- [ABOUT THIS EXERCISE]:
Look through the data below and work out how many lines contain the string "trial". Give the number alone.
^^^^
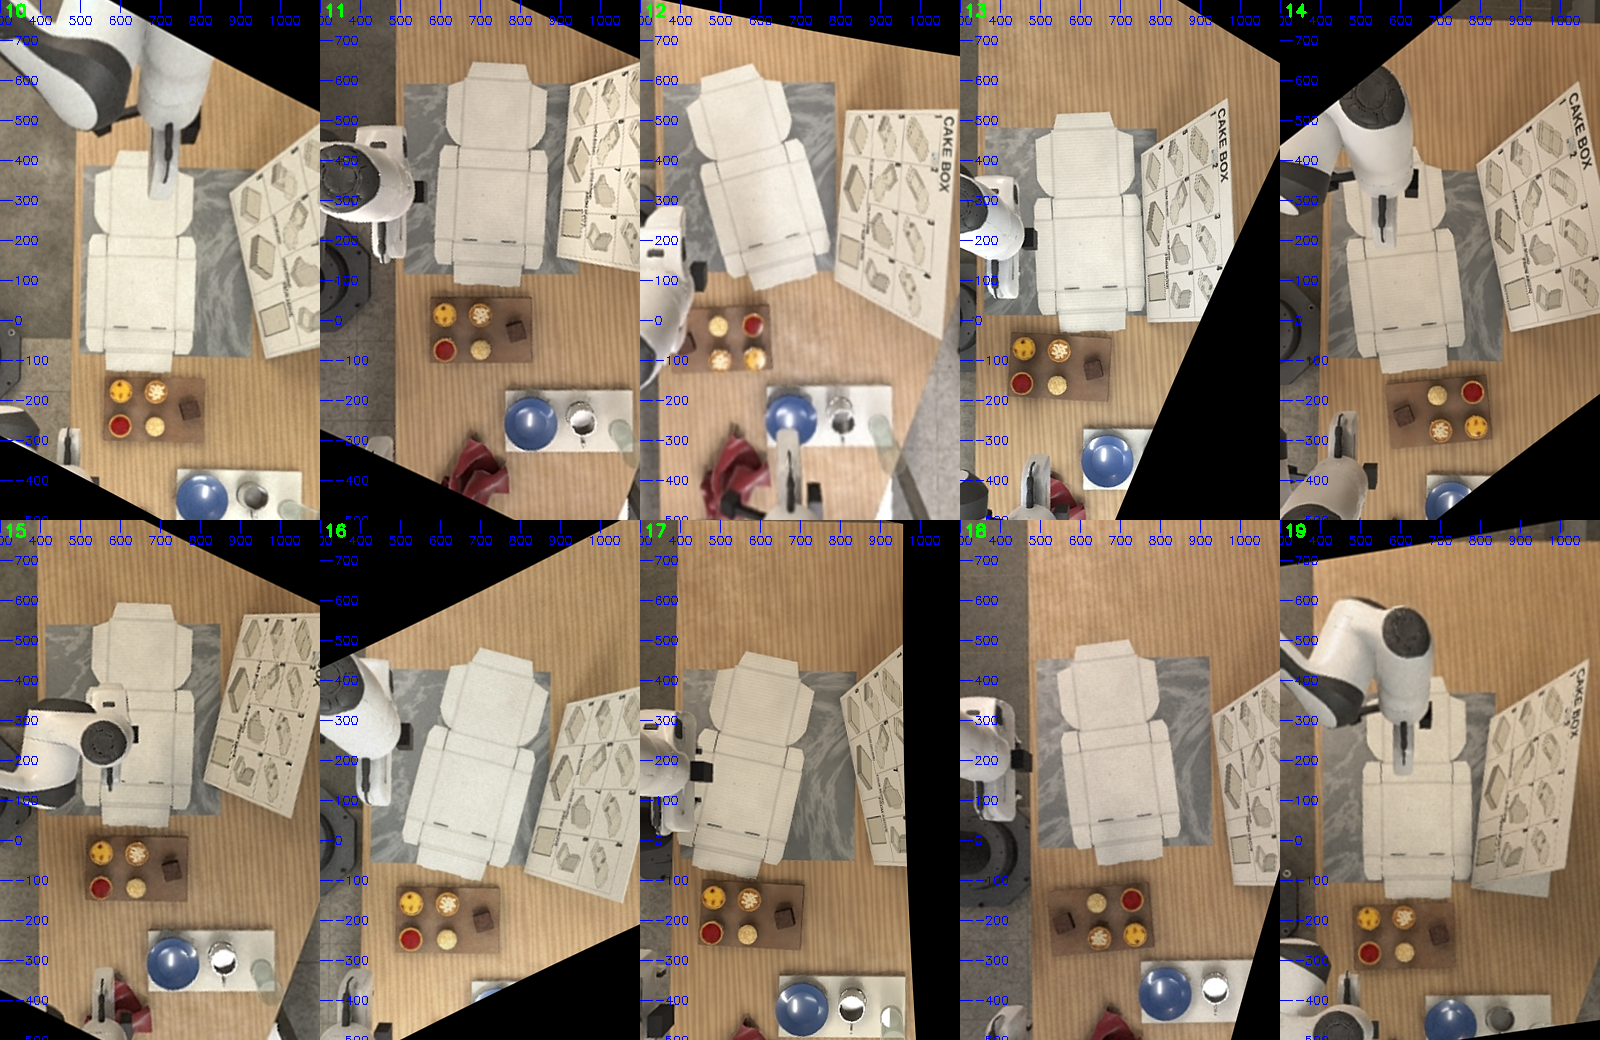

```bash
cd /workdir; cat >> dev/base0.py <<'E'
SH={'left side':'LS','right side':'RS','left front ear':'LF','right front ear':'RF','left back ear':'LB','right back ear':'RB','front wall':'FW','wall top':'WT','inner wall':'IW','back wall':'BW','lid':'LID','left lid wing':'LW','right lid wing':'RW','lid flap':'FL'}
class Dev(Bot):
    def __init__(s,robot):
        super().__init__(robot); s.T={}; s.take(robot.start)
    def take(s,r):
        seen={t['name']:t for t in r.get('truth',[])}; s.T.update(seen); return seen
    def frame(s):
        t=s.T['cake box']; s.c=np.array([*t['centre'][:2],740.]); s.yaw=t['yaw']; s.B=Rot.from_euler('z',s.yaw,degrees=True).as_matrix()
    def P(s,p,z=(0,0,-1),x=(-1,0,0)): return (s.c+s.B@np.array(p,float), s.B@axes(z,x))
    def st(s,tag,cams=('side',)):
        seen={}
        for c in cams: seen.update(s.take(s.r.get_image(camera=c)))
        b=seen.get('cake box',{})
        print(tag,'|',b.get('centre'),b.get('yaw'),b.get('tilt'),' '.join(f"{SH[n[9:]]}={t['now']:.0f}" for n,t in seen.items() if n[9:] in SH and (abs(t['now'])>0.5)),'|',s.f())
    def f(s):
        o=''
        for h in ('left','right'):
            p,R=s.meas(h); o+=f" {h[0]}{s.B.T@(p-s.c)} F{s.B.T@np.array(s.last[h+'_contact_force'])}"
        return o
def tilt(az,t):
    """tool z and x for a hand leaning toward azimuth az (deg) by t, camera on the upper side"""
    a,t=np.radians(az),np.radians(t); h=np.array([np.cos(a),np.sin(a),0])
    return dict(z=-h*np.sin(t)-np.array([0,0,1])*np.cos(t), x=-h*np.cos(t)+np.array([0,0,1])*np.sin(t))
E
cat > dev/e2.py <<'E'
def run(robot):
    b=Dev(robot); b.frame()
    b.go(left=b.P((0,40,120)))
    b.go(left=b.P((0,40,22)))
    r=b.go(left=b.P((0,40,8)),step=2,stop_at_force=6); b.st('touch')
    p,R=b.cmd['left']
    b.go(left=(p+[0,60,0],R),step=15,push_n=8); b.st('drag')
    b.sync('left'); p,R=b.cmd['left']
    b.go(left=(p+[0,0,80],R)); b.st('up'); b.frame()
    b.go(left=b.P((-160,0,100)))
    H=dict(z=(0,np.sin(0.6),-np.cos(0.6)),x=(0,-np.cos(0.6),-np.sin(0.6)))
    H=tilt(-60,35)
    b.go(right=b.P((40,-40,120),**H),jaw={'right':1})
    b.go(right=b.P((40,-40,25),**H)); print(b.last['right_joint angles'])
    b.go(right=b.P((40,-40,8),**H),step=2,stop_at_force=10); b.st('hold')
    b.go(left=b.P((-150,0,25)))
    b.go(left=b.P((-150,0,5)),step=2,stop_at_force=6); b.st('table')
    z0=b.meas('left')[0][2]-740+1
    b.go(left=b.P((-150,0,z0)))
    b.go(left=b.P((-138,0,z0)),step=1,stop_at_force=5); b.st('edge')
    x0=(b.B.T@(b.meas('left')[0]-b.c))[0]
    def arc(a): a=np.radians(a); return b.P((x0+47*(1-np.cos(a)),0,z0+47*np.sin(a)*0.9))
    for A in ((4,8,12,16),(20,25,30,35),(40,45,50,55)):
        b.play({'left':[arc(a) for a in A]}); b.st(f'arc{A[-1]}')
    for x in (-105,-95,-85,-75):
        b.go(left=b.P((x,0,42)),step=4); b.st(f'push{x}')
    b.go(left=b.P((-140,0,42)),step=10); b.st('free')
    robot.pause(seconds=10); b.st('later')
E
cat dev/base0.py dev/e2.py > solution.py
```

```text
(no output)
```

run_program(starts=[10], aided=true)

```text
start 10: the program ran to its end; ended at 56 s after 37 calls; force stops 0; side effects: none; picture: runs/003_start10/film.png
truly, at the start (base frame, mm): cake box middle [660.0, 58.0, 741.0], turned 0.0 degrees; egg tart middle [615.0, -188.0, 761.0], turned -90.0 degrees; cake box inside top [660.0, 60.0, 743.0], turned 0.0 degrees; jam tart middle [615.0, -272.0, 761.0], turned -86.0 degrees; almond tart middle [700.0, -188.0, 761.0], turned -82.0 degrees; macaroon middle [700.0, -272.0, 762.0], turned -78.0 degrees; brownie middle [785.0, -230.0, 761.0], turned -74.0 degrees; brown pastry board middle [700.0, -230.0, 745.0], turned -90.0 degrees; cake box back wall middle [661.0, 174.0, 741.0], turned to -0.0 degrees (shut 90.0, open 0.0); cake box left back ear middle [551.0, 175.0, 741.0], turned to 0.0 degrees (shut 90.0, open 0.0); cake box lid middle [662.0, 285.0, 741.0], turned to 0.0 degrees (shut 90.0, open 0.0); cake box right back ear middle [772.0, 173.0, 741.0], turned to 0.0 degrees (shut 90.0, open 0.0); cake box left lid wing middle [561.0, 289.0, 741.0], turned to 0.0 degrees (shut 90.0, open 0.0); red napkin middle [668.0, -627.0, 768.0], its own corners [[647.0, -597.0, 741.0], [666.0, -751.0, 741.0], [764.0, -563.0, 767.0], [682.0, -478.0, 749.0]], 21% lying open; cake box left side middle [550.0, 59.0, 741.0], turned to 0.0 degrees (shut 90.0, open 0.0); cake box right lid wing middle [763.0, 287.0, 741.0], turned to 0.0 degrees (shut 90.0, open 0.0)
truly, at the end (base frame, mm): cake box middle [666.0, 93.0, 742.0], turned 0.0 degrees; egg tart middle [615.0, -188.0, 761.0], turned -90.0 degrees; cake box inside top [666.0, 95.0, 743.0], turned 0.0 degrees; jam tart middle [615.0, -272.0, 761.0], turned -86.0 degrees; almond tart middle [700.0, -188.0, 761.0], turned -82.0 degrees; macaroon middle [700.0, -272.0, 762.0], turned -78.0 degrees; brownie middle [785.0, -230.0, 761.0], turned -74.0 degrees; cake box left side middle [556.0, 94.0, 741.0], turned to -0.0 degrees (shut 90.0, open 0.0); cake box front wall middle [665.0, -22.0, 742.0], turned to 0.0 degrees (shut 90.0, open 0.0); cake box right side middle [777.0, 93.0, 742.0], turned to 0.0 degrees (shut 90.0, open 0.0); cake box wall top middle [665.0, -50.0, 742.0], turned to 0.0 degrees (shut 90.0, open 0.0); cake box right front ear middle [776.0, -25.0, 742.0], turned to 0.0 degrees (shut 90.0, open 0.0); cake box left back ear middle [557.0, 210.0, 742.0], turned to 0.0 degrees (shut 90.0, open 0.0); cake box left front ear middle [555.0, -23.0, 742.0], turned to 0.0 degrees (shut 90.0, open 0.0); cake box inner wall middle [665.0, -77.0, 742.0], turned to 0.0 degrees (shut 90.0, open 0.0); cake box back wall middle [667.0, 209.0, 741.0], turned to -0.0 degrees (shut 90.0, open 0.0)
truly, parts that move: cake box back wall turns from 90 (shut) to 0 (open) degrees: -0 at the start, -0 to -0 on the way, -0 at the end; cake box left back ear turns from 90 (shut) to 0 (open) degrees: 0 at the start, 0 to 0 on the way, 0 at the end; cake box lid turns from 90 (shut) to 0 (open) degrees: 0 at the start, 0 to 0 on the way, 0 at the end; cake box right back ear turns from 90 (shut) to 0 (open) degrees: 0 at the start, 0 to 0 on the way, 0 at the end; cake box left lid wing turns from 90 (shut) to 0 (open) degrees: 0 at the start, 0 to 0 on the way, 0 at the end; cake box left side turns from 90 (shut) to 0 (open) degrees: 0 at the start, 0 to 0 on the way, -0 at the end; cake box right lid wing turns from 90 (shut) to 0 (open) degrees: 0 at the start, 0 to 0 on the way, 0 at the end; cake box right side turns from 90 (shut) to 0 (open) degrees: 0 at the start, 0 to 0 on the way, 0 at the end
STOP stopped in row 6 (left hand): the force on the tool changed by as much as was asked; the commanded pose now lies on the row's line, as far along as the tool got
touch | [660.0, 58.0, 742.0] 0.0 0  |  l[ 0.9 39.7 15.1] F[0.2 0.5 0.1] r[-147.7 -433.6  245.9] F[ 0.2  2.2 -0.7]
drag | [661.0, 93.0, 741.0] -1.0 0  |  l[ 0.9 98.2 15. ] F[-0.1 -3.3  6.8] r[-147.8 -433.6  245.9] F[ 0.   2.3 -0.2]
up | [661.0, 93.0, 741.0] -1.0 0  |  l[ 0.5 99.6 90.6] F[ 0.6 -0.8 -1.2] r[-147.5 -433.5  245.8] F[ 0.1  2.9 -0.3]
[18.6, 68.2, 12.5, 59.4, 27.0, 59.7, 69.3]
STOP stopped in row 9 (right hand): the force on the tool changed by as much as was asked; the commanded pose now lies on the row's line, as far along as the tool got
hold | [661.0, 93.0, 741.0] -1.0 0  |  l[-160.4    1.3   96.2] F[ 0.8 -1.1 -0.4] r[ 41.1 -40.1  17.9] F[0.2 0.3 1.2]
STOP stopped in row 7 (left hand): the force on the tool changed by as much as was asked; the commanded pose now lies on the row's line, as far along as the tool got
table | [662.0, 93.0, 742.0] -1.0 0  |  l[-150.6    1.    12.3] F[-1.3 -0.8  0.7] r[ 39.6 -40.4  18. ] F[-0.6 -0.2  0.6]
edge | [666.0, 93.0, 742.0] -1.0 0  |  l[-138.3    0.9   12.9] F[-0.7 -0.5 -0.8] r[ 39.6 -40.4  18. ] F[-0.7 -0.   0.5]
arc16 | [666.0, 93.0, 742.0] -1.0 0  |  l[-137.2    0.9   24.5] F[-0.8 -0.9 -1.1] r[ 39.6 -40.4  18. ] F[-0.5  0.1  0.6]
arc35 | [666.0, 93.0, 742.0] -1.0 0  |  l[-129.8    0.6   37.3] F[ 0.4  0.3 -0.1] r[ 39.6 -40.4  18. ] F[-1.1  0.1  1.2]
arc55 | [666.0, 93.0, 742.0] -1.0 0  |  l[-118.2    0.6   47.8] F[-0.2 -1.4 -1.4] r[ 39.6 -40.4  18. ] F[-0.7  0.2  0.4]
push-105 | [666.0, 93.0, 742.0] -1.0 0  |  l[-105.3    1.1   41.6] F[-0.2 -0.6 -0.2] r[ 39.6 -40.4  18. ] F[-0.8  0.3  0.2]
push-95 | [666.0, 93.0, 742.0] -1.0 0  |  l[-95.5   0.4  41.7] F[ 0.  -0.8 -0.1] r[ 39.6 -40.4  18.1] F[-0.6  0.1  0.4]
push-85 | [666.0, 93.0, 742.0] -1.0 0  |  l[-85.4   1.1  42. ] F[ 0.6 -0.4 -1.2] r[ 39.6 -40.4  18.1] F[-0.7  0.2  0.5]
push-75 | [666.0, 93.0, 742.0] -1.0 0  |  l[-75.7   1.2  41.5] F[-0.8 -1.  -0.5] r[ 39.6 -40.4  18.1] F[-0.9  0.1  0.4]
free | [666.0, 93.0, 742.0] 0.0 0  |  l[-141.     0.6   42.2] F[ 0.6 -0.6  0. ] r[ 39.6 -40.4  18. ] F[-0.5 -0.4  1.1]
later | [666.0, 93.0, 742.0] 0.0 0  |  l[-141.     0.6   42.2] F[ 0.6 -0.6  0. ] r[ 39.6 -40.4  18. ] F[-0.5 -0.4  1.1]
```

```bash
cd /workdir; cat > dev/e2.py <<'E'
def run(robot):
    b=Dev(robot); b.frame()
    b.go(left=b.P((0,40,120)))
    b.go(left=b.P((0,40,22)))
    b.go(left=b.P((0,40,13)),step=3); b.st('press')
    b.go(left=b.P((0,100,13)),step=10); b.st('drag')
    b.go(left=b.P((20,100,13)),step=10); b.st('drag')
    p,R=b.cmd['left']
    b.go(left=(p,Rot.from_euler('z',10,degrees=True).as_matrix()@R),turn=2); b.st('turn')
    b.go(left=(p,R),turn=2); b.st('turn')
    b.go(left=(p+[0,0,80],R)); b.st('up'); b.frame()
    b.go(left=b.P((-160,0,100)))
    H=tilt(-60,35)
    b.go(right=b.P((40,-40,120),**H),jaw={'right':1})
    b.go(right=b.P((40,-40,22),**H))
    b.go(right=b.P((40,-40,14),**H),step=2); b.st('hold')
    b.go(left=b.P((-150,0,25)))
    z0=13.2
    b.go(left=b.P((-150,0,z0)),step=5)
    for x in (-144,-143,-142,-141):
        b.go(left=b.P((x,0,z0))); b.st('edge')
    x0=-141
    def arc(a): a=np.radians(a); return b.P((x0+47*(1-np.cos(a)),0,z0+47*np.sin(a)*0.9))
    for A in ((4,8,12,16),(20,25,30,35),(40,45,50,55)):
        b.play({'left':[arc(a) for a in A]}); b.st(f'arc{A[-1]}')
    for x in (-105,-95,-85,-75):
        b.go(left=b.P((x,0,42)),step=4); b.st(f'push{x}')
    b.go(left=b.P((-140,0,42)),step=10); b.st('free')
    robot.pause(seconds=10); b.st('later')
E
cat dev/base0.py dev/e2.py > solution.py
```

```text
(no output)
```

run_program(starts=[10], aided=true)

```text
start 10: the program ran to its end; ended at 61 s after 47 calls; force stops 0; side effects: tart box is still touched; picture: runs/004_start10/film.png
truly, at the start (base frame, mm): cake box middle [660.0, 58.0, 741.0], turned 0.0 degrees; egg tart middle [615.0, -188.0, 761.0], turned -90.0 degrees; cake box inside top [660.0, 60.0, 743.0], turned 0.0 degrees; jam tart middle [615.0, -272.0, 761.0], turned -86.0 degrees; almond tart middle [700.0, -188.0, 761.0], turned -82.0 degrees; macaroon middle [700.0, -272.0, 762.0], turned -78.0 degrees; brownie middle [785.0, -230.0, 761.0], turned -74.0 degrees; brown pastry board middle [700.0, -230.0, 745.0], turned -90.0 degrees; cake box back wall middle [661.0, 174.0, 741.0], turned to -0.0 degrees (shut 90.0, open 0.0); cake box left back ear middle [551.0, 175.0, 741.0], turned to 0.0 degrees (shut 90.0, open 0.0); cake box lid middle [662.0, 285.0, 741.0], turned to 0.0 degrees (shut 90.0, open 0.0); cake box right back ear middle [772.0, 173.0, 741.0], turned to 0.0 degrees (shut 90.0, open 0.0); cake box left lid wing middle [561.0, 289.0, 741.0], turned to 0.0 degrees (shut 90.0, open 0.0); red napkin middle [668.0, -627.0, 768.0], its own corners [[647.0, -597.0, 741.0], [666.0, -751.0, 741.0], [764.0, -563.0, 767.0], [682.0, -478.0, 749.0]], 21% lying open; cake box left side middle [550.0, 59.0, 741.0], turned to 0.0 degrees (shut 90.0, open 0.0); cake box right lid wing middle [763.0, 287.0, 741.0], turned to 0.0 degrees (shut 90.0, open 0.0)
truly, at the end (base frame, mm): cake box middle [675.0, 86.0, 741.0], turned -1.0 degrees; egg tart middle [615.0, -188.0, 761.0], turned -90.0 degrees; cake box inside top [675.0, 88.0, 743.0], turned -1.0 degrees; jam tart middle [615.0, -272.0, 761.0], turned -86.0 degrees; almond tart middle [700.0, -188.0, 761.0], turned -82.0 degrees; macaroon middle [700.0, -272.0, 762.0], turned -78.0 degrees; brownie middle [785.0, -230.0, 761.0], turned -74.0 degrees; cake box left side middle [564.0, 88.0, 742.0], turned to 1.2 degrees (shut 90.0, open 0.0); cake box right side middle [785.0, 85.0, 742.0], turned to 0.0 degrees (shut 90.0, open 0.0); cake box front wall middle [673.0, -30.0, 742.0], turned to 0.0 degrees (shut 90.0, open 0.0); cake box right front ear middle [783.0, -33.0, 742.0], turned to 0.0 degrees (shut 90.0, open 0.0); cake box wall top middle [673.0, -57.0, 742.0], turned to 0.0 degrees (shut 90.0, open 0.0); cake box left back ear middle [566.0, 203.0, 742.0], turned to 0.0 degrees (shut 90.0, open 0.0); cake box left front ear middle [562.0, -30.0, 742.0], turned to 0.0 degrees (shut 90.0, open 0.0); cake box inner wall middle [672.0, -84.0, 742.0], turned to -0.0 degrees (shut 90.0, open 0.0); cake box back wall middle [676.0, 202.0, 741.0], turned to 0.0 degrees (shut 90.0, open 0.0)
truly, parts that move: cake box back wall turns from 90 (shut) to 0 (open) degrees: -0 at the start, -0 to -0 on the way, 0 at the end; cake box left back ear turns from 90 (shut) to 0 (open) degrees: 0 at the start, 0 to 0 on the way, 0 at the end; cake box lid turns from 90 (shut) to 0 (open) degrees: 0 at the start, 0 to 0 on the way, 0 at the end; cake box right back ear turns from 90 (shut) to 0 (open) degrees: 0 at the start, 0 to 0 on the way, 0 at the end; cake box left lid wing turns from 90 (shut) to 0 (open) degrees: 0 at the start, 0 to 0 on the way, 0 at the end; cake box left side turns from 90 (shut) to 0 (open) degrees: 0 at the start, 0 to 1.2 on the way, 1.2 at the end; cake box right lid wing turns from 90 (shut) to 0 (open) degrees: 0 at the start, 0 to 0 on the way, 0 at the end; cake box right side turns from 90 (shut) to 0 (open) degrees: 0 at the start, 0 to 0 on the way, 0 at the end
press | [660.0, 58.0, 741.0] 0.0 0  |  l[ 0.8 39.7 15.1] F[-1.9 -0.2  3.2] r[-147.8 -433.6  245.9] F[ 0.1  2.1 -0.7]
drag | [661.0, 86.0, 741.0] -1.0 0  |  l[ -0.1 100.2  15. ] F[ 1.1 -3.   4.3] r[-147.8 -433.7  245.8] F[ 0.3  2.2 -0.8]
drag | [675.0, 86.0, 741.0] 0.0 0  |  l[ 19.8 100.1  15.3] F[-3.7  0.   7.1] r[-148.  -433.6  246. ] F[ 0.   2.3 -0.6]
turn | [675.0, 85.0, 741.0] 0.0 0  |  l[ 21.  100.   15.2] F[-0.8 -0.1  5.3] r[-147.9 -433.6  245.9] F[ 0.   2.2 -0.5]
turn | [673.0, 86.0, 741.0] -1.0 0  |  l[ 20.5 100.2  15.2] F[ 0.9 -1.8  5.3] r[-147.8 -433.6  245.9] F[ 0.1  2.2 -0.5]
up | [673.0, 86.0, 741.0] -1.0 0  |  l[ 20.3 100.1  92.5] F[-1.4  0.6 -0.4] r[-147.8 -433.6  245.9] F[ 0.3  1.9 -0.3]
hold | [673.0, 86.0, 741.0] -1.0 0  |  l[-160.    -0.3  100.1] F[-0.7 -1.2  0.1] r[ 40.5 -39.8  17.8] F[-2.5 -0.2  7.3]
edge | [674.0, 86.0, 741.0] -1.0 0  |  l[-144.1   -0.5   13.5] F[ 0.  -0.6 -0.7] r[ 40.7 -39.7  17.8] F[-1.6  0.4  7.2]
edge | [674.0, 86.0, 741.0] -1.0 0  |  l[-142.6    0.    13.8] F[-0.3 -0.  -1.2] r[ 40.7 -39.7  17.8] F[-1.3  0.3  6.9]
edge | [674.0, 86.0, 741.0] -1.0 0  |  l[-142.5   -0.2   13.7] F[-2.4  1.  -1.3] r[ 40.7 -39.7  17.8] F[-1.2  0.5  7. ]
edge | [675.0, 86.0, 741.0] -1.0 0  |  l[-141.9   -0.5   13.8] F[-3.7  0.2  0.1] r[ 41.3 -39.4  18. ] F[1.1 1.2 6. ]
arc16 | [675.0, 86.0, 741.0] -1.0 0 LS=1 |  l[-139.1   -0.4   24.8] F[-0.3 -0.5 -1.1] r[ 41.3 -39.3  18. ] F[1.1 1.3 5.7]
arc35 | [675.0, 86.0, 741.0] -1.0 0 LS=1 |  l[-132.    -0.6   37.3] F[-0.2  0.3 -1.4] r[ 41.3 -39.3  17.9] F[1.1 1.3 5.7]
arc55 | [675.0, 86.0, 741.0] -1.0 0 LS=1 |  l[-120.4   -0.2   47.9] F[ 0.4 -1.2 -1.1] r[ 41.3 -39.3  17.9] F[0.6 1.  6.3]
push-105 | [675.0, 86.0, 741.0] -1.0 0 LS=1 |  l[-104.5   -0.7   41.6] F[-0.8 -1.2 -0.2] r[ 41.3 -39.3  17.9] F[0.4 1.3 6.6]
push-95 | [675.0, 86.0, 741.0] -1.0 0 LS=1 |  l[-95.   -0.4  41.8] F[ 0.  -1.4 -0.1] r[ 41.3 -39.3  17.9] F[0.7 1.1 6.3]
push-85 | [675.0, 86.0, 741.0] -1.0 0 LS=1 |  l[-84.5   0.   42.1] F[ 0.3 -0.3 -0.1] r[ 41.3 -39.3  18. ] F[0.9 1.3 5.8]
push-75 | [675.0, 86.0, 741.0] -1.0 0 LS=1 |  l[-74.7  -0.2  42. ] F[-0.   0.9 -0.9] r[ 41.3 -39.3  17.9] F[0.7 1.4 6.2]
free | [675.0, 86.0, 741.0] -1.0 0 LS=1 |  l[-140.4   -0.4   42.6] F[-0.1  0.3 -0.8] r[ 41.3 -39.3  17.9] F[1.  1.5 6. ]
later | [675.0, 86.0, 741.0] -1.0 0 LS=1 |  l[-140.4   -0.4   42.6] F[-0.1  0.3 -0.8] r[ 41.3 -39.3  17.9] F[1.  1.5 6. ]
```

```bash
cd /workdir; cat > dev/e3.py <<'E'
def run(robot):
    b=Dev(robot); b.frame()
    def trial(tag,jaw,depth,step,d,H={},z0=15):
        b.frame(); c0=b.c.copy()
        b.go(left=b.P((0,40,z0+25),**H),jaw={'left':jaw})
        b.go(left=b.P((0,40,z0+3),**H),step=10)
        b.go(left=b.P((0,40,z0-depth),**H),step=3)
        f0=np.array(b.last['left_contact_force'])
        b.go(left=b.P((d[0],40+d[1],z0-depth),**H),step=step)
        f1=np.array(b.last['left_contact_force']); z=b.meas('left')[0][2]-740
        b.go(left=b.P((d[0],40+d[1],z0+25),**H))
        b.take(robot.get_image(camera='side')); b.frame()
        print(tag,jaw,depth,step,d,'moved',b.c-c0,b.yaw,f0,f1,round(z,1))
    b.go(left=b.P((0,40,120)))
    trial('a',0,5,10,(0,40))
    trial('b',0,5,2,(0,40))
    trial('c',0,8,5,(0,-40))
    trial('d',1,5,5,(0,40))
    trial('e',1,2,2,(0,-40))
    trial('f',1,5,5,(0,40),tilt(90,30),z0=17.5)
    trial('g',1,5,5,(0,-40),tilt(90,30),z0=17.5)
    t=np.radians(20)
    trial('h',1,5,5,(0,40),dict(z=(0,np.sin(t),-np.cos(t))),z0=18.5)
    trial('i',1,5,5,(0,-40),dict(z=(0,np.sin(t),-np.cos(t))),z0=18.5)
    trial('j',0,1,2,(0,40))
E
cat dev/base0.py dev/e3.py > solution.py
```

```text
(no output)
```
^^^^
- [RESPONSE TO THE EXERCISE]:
11